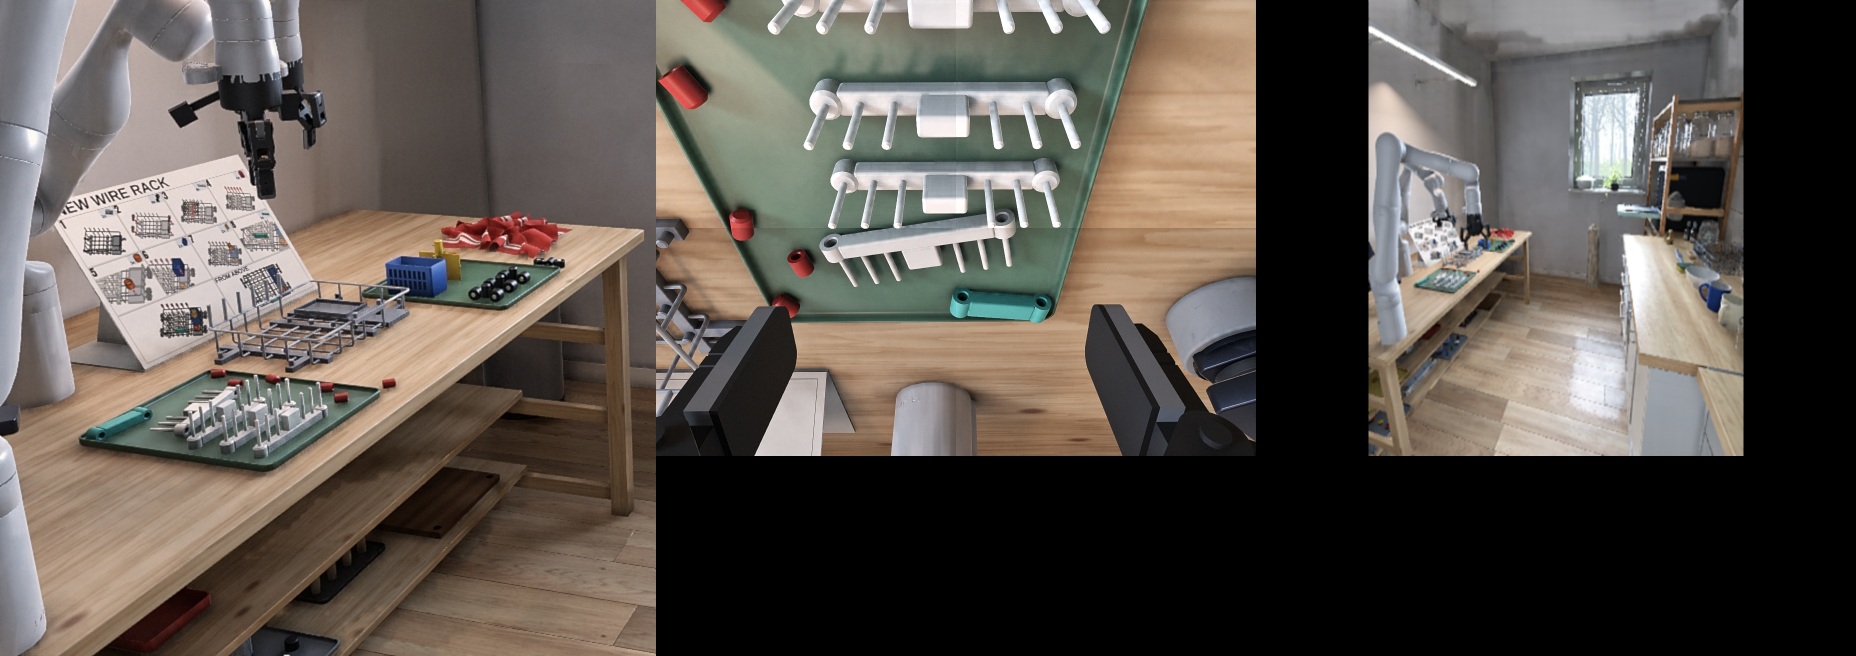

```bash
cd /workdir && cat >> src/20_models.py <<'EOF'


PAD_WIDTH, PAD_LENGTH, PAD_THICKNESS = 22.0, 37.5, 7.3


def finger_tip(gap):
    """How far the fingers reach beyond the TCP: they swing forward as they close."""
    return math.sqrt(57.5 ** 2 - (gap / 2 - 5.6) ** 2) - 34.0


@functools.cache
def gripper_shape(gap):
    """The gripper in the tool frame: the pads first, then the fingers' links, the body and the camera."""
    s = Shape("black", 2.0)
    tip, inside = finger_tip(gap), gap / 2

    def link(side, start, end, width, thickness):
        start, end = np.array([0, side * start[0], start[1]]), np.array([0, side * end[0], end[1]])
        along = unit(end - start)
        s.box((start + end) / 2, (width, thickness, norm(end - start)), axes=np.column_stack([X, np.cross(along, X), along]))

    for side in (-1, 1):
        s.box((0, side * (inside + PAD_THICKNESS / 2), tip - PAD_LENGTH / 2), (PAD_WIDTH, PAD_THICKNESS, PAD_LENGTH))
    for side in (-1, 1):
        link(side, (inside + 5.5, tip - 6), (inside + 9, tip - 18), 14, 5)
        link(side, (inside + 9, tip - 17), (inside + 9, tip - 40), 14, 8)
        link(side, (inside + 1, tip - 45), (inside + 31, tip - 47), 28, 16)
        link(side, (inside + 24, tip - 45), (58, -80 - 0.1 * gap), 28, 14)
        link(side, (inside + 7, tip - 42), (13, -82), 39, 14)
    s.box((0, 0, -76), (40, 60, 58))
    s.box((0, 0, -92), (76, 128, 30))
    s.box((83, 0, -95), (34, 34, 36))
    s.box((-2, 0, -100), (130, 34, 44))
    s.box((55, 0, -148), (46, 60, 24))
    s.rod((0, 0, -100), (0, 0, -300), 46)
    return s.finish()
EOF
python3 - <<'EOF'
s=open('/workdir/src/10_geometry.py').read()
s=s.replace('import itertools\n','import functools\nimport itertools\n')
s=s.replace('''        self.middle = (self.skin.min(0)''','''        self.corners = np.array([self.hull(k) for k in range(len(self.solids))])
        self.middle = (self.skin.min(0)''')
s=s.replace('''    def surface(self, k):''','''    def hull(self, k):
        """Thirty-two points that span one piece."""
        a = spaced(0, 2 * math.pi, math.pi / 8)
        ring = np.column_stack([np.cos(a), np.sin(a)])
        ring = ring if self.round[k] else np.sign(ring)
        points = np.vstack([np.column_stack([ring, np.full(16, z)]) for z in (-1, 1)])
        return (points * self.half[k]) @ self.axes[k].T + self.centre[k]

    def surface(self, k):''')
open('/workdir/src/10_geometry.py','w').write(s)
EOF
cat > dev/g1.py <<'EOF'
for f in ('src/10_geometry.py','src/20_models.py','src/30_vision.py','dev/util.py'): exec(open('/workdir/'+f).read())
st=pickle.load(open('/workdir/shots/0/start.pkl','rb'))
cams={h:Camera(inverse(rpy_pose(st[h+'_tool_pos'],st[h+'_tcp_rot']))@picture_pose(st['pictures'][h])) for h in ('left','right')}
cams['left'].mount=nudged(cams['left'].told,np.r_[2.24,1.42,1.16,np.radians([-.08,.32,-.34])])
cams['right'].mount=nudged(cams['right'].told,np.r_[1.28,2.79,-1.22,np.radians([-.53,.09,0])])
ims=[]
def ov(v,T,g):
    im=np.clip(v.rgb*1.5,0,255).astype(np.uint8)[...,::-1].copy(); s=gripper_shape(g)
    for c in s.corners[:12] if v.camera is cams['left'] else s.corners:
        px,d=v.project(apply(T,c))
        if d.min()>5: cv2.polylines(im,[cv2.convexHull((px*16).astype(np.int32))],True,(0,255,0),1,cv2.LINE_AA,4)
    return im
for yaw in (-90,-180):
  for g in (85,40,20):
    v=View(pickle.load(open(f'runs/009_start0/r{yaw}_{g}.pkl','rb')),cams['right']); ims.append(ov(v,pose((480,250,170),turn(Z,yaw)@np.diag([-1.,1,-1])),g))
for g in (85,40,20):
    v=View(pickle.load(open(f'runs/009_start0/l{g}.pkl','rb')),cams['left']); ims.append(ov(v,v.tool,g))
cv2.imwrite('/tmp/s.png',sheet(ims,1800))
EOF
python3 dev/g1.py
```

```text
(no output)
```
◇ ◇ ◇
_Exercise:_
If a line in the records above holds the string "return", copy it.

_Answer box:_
    return math.sqrt(57.5 ** 2 - (gap / 2 - 5.6) ** 2) - 34.0
    return s.finish()
        return (points * self.half[k]) @ self.axes[k].T + self.centre[k]
    return im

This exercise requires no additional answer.